Posted 2010/12/15

Iran: Le défenseur des droits humains Emadeddin Baghi condamné à un an de prison et à cinq ans d’interdiction d’exercer sa profession de journaliste

Le 5 décembre 2010, le défenseur des droits humains et journaliste M. Emadeddin Baghi a entamé sa peine d’un an de prison et cinq ans d’interdiction d’exercer sa profession de journaliste et des activités civiles. Emadeddin Baghi est président de l’Association pour la défense des droits des prisonniers, créée en 2003.

Informations Complémentaires

Le 30 novembre 2010, Emadeddin Baghi a reçu un appel téléphonique du tribunal afin qu’il se présente à la prison Evin de Téhéran le 4 ou le 5 décembre, pour débuter sa peine de prison. Aucune procédure officielle n’a été entamée et l’avocat d’Emadeddin Baghi n’a pas été informé que son client devait se présenter à la prison.

En décembre 2009, Emadeddin Baghi a été arrêté aux lendemains des manifestations de masses contre le gouvernement lors de la fête religieuse Chiite Ashoura. Il a passé six mois à l’isolement avant d’être jugé le 23 juin 2010. Il a ensuite été libéré sous caution, pour un montant de 20000$.

En juillet 2010, M. Baghi a été condamné par la 15ème branche du Tribunal Révolutionnaire présidé par le Juge Salavati, à un an de prison et 5 ans d’interdiction d’exercer sa profession de journaliste.
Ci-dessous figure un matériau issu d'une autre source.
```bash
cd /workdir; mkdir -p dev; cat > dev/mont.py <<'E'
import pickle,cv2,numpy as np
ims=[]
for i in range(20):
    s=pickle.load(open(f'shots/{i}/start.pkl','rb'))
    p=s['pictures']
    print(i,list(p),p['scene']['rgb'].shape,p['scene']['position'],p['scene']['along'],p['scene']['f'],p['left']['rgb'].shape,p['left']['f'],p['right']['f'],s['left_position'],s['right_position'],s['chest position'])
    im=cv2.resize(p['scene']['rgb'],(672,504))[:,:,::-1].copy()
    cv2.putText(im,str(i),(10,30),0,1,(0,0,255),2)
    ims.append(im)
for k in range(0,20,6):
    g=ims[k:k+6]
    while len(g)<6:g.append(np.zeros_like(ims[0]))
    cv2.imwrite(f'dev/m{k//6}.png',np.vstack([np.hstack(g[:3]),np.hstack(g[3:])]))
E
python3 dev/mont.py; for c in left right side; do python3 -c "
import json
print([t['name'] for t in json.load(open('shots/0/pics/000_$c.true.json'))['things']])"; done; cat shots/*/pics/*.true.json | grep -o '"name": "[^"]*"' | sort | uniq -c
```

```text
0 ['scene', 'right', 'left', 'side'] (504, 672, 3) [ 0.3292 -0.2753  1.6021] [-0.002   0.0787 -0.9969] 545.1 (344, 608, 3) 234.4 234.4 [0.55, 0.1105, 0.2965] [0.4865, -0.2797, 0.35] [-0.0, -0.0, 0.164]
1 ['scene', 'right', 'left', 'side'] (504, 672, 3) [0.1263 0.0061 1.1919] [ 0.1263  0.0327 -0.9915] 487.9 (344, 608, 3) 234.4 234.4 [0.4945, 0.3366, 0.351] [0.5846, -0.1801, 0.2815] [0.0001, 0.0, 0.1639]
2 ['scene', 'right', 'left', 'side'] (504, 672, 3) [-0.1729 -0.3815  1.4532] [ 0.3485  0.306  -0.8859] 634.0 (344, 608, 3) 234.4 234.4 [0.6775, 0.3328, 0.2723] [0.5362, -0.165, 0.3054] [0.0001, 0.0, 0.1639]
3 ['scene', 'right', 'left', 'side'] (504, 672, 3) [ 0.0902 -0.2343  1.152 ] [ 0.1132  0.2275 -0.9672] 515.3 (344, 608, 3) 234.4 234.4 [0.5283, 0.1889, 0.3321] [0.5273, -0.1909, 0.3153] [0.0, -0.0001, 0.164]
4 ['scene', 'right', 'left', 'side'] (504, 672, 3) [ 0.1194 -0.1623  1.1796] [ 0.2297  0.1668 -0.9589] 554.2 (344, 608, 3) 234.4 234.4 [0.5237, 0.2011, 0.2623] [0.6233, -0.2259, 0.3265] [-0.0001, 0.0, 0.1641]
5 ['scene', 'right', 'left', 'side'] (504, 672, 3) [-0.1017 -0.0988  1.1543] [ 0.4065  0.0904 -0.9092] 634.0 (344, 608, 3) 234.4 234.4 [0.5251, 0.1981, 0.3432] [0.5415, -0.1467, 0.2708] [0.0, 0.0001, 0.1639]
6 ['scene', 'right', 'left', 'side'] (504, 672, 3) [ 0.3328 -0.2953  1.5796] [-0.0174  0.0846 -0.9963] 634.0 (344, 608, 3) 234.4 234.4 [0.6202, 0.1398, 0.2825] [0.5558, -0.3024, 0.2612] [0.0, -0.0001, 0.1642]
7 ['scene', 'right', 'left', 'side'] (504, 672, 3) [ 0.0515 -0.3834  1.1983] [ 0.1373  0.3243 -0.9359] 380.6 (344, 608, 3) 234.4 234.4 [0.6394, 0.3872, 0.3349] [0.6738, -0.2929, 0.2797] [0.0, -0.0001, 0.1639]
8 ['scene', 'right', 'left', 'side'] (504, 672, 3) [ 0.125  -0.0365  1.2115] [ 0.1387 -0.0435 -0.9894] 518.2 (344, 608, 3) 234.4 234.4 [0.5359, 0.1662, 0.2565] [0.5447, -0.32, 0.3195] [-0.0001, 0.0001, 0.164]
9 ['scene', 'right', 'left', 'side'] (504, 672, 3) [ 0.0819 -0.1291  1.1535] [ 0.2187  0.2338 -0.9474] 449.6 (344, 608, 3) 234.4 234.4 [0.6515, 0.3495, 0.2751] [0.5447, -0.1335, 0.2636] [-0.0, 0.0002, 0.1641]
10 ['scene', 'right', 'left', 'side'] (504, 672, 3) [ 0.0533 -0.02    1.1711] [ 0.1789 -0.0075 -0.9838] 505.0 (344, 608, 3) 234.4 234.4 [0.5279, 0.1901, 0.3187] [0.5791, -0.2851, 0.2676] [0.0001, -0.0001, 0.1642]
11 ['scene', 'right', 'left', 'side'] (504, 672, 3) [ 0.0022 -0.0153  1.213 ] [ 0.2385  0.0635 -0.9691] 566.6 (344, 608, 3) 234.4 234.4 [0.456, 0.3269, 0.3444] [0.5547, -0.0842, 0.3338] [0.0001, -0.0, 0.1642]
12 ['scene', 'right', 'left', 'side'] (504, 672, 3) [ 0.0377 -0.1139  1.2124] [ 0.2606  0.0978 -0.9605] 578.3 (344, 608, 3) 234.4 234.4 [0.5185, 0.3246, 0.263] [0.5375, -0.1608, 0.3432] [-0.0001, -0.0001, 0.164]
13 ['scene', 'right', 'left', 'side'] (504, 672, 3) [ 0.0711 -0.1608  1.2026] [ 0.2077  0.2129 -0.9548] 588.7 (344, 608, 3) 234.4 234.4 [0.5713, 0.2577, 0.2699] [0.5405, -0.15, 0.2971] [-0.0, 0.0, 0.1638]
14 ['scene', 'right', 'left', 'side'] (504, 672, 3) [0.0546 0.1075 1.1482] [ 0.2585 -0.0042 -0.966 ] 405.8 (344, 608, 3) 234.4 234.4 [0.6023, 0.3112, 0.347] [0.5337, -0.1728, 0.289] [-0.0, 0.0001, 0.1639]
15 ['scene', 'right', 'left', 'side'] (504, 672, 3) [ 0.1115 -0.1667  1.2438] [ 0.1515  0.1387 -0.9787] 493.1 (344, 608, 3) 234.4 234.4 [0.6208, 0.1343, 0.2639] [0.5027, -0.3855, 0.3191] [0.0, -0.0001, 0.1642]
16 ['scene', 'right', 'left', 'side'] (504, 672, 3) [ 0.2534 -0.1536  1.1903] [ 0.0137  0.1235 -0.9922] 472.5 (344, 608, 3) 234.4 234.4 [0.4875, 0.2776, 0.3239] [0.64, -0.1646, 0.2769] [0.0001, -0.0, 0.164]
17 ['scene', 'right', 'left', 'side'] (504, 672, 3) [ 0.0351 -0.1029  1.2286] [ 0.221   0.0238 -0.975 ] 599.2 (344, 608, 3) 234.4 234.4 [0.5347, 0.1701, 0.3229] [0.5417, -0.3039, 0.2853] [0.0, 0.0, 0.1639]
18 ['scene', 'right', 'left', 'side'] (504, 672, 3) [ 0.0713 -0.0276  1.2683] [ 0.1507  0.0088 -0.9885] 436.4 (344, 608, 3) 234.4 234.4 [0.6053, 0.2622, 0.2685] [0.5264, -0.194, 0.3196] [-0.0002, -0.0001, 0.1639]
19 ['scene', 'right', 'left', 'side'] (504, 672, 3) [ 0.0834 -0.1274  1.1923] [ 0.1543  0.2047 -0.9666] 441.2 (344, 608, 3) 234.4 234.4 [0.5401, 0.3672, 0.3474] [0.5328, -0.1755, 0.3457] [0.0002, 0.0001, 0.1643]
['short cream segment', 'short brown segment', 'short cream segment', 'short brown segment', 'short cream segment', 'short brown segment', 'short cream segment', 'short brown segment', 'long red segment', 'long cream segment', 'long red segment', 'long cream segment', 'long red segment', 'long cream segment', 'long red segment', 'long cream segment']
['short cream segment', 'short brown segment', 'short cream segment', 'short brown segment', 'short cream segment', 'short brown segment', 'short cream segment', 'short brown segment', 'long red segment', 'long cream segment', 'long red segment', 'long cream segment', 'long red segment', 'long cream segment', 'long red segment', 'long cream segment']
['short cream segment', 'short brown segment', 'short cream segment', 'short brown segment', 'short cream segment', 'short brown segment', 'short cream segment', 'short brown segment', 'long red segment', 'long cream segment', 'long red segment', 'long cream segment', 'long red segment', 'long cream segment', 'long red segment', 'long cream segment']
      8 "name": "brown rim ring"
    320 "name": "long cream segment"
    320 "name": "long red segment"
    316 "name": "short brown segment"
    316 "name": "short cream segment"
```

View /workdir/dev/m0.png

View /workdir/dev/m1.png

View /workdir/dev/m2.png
Cette peine a été prononcée deux ans après le procès d’Emadeddin Baghi pour son rôle dans la direction d’une organisation désormais interdite, l’Association pour la défense des droits des prisonniers (ADDP). Dans le cadre d’une autre affaire en suspens, Emadeddin Baghi a été condamné à six ans de prison par la 26ème branche du Tribunal Révolutionnaire, présidée par le Juge Pirabbasi, pour avoir interviewé le dernier ecclésiastique réformiste, Ayatollah Montazeri, une interview diffusée sur la version en langue perse du site de la BBC.

Selon Emadeddin Baghi, bien que les accusations officielles soient liées à cette interview, il a aussi été interrogé au sujet du Prix Martin Ennals pour les Droits Humains, qui lui a été attribué en 2009, et au sujet de ses collaborations avec des organisations internationales de défense des droits humains.

Front Line est préoccupée pour l’intégrité physique et psychologique d’Emadeddin Baghi, car il accomplit une peine de un an à la prison Evin.